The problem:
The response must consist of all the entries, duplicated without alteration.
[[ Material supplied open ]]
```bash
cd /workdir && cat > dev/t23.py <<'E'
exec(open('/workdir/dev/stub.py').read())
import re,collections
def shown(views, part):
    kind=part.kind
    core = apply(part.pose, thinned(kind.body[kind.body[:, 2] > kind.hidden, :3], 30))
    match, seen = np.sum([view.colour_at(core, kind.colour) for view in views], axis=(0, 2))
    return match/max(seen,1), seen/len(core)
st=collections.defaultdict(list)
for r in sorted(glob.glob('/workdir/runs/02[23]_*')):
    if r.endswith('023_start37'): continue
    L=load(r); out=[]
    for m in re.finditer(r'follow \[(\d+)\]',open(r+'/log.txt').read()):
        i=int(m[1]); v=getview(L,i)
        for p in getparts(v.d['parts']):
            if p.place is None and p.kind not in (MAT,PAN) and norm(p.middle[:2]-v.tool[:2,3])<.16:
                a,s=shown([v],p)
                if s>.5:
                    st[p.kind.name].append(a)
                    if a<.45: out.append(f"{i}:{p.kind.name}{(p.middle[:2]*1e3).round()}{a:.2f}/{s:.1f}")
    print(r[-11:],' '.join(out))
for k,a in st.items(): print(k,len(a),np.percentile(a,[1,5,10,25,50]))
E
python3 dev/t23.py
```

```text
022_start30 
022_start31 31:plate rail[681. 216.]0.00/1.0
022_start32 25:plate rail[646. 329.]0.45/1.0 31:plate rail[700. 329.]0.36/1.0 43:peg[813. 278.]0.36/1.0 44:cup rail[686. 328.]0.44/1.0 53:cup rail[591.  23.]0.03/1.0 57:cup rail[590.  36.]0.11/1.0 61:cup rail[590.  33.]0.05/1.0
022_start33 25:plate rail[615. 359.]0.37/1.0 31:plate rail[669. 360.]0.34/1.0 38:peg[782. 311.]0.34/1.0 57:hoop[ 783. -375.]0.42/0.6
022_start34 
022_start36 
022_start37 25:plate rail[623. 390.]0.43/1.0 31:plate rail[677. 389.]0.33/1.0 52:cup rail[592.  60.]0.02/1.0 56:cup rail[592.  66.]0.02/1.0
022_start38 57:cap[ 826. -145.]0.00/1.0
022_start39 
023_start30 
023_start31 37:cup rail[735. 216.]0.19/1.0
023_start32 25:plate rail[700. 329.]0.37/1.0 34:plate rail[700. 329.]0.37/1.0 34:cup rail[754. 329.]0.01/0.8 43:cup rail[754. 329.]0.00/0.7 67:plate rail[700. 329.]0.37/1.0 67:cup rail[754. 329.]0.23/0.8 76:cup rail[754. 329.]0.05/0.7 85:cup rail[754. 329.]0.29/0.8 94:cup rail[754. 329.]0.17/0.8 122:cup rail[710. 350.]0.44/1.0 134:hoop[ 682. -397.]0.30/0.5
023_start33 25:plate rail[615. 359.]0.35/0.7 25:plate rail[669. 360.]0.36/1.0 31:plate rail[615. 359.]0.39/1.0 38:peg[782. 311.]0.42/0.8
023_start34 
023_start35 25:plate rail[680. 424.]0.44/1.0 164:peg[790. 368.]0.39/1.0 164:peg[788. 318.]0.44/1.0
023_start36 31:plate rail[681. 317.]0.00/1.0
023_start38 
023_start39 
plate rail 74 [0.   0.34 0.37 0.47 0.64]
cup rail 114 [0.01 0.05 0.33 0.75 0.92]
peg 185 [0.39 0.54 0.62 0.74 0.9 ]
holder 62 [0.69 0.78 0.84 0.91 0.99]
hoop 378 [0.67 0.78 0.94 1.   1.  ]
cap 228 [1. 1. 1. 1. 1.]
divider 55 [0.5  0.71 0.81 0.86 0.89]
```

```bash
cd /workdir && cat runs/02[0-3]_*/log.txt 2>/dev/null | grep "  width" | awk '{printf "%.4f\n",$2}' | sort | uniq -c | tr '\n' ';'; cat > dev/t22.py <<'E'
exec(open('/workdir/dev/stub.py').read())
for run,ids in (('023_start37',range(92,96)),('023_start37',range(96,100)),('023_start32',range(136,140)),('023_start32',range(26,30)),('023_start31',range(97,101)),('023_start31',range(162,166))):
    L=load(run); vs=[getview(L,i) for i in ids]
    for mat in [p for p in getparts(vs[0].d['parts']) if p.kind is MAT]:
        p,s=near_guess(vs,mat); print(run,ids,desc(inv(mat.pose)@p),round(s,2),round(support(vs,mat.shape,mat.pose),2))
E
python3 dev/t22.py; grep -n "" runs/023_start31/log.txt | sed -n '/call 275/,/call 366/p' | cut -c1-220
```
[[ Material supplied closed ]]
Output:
```bash
cd /workdir && cat > dev/t23.py <<'E'
exec(open('/workdir/dev/stub.py').read())
import re,collections
def shown(views, part):
    kind=part.kind
    core = apply(part.pose, thinned(kind.body[kind.body[:, 2] > kind.hidden, :3], 30))
    match, seen = np.sum([view.colour_at(core, kind.colour) for view in views], axis=(0, 2))
    return match/max(seen,1), seen/len(core)
st=collections.defaultdict(list)
for r in sorted(glob.glob('/workdir/runs/02[23]_*')):
    if r.endswith('023_start37'): continue
    L=load(r); out=[]
    for m in re.finditer(r'follow \[(\d+)\]',open(r+'/log.txt').read()):
        i=int(m[1]); v=getview(L,i)
        for p in getparts(v.d['parts']):
            if p.place is None and p.kind not in (MAT,PAN) and norm(p.middle[:2]-v.tool[:2,3])<.16:
                a,s=shown([v],p)
                if s>.5:
                    st[p.kind.name].append(a)
                    if a<.45: out.append(f"{i}:{p.kind.name}{(p.middle[:2]*1e3).round()}{a:.2f}/{s:.1f}")
    print(r[-11:],' '.join(out))
for k,a in st.items(): print(k,len(a),np.percentile(a,[1,5,10,25,50]))
E
python3 dev/t23.py
```

```text
022_start30 
022_start31 31:plate rail[681. 216.]0.00/1.0
022_start32 25:plate rail[646. 329.]0.45/1.0 31:plate rail[700. 329.]0.36/1.0 43:peg[813. 278.]0.36/1.0 44:cup rail[686. 328.]0.44/1.0 53:cup rail[591.  23.]0.03/1.0 57:cup rail[590.  36.]0.11/1.0 61:cup rail[590.  33.]0.05/1.0
022_start33 25:plate rail[615. 359.]0.37/1.0 31:plate rail[669. 360.]0.34/1.0 38:peg[782. 311.]0.34/1.0 57:hoop[ 783. -375.]0.42/0.6
022_start34 
022_start36 
022_start37 25:plate rail[623. 390.]0.43/1.0 31:plate rail[677. 389.]0.33/1.0 52:cup rail[592.  60.]0.02/1.0 56:cup rail[592.  66.]0.02/1.0
022_start38 57:cap[ 826. -145.]0.00/1.0
022_start39 
023_start30 
023_start31 37:cup rail[735. 216.]0.19/1.0
023_start32 25:plate rail[700. 329.]0.37/1.0 34:plate rail[700. 329.]0.37/1.0 34:cup rail[754. 329.]0.01/0.8 43:cup rail[754. 329.]0.00/0.7 67:plate rail[700. 329.]0.37/1.0 67:cup rail[754. 329.]0.23/0.8 76:cup rail[754. 329.]0.05/0.7 85:cup rail[754. 329.]0.29/0.8 94:cup rail[754. 329.]0.17/0.8 122:cup rail[710. 350.]0.44/1.0 134:hoop[ 682. -397.]0.30/0.5
023_start33 25:plate rail[615. 359.]0.35/0.7 25:plate rail[669. 360.]0.36/1.0 31:plate rail[615. 359.]0.39/1.0 38:peg[782. 311.]0.42/0.8
023_start34 
023_start35 25:plate rail[680. 424.]0.44/1.0 164:peg[790. 368.]0.39/1.0 164:peg[788. 318.]0.44/1.0
023_start36 31:plate rail[681. 317.]0.00/1.0
023_start38 
023_start39 
plate rail 74 [0.   0.34 0.37 0.47 0.64]
cup rail 114 [0.01 0.05 0.33 0.75 0.92]
peg 185 [0.39 0.54 0.62 0.74 0.9 ]
holder 62 [0.69 0.78 0.84 0.91 0.99]
hoop 378 [0.67 0.78 0.94 1.   1.  ]
cap 228 [1. 1. 1. 1. 1.]
divider 55 [0.5  0.71 0.81 0.86 0.89]
```

```bash
cd /workdir && cat runs/02[0-3]_*/log.txt 2>/dev/null | grep "  width" | awk '{printf "%.4f\n",$2}' | sort | uniq -c | tr '\n' ';'; cat > dev/t22.py <<'E'
exec(open('/workdir/dev/stub.py').read())
for run,ids in (('023_start37',range(92,96)),('023_start37',range(96,100)),('023_start32',range(136,140)),('023_start32',range(26,30)),('023_start31',range(97,101)),('023_start31',range(162,166))):
    L=load(run); vs=[getview(L,i) for i in ids]
    for mat in [p for p in getparts(vs[0].d['parts']) if p.kind is MAT]:
        p,s=near_guess(vs,mat); print(run,ids,desc(inv(mat.pose)@p),round(s,2),round(support(vs,mat.shape,mat.pose),2))
E
python3 dev/t22.py; grep -n "" runs/023_start31/log.txt | sed -n '/call 275/,/call 366/p' | cut -c1-220
```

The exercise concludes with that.